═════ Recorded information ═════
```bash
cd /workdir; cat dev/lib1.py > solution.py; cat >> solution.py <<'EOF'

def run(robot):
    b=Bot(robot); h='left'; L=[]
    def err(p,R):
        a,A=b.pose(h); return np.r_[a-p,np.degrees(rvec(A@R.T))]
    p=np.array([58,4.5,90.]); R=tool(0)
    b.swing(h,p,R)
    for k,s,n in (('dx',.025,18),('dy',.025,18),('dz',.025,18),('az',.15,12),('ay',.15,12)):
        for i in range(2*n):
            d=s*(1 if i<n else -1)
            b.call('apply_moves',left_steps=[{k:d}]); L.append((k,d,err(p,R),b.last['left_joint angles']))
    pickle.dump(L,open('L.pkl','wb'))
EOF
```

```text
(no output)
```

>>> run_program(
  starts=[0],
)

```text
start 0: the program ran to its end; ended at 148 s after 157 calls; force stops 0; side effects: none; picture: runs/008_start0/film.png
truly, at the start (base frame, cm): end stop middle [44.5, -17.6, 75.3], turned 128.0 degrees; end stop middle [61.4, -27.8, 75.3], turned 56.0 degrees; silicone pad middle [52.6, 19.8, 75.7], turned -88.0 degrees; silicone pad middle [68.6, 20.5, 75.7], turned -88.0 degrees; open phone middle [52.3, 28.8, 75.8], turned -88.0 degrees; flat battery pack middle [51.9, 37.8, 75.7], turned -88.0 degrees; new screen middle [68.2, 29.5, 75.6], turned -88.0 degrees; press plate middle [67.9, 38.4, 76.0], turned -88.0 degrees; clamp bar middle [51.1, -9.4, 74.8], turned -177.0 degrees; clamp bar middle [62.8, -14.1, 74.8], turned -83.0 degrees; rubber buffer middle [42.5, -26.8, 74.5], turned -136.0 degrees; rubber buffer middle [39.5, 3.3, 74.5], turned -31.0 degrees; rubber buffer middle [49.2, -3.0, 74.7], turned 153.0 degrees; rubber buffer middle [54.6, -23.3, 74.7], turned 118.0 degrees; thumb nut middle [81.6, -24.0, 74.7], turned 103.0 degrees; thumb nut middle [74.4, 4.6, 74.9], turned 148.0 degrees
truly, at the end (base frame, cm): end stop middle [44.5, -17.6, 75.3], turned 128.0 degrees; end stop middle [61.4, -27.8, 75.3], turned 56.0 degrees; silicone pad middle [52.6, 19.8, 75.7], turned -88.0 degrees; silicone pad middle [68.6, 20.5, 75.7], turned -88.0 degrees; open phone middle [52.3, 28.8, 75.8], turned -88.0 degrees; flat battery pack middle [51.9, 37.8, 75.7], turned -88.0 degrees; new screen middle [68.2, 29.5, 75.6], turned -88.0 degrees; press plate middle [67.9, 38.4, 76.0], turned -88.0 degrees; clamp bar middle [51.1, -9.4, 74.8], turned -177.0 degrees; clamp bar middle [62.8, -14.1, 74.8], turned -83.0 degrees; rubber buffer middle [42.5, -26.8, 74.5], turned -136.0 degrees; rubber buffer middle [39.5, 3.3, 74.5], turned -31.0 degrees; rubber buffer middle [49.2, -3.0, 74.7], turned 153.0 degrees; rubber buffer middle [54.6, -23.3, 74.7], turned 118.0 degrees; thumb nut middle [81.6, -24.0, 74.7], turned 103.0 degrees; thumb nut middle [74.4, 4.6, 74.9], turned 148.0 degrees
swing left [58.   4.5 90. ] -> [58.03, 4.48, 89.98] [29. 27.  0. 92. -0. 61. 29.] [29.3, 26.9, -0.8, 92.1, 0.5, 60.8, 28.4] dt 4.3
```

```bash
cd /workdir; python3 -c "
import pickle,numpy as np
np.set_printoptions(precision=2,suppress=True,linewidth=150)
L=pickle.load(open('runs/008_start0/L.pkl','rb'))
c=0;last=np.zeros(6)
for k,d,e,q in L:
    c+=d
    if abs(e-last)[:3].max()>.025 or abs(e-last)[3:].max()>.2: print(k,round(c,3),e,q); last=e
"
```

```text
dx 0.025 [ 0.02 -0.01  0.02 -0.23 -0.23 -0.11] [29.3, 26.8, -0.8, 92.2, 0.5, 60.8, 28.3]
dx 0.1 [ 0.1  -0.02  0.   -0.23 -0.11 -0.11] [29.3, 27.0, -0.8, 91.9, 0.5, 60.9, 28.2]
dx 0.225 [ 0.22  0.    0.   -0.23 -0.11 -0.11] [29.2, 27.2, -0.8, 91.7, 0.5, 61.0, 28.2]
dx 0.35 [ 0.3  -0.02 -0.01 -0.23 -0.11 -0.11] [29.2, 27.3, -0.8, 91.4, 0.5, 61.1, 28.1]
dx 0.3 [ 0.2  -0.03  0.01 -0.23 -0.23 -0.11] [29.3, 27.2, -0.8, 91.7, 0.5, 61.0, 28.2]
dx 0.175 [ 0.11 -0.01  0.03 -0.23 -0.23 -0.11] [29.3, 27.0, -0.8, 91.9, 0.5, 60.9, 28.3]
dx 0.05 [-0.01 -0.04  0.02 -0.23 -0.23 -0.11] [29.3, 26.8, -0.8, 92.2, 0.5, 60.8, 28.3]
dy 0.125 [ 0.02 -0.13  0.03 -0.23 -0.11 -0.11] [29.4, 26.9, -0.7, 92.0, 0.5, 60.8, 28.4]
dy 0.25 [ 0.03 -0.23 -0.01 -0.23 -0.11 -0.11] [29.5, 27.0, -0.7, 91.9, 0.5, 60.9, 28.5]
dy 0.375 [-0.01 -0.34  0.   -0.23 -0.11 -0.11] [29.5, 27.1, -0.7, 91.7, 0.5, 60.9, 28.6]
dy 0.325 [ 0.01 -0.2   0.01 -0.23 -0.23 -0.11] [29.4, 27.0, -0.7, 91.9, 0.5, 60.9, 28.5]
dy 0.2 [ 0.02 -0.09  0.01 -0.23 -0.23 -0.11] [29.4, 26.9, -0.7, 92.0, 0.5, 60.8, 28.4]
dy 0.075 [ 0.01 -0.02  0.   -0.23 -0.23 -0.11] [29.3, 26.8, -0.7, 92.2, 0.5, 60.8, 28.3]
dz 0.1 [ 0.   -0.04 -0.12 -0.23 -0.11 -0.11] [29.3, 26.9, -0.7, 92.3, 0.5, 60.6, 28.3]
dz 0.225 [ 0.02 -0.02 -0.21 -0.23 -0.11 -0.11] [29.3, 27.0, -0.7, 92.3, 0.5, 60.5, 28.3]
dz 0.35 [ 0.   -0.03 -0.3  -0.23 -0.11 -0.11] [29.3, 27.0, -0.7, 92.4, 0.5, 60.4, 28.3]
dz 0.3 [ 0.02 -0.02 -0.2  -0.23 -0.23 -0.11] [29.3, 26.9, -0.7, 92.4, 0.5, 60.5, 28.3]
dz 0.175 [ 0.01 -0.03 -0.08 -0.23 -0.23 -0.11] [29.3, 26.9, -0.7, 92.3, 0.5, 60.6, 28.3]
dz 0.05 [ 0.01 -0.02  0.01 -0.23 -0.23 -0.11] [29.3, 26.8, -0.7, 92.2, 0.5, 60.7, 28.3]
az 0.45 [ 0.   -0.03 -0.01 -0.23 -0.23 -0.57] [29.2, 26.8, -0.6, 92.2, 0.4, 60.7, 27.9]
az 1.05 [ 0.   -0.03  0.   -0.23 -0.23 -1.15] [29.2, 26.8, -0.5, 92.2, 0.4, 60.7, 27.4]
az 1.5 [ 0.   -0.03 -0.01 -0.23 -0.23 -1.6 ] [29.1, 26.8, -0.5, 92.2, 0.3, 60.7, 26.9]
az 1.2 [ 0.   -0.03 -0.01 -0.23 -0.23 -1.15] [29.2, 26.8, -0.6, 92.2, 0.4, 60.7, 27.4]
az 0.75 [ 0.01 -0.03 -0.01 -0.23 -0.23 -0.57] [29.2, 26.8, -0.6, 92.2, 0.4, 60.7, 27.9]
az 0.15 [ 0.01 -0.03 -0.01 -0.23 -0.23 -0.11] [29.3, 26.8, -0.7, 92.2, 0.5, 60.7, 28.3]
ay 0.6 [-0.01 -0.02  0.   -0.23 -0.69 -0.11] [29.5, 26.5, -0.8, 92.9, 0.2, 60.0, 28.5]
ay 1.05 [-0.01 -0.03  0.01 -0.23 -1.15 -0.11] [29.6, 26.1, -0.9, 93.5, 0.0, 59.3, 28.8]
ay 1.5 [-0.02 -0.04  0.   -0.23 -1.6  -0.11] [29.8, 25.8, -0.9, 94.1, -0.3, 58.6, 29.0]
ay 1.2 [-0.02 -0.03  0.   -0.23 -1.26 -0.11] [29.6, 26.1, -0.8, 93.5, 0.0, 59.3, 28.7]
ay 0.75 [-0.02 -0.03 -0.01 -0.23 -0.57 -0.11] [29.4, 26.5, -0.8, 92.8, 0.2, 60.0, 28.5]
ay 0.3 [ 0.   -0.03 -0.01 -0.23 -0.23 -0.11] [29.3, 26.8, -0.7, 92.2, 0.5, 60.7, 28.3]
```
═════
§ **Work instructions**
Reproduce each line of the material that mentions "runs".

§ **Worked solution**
start 0: the program ran to its end; ended at 148 s after 157 calls; force stops 0; side effects: none; picture: runs/008_start0/film.png
L=pickle.load(open('runs/008_start0/L.pkl','rb'))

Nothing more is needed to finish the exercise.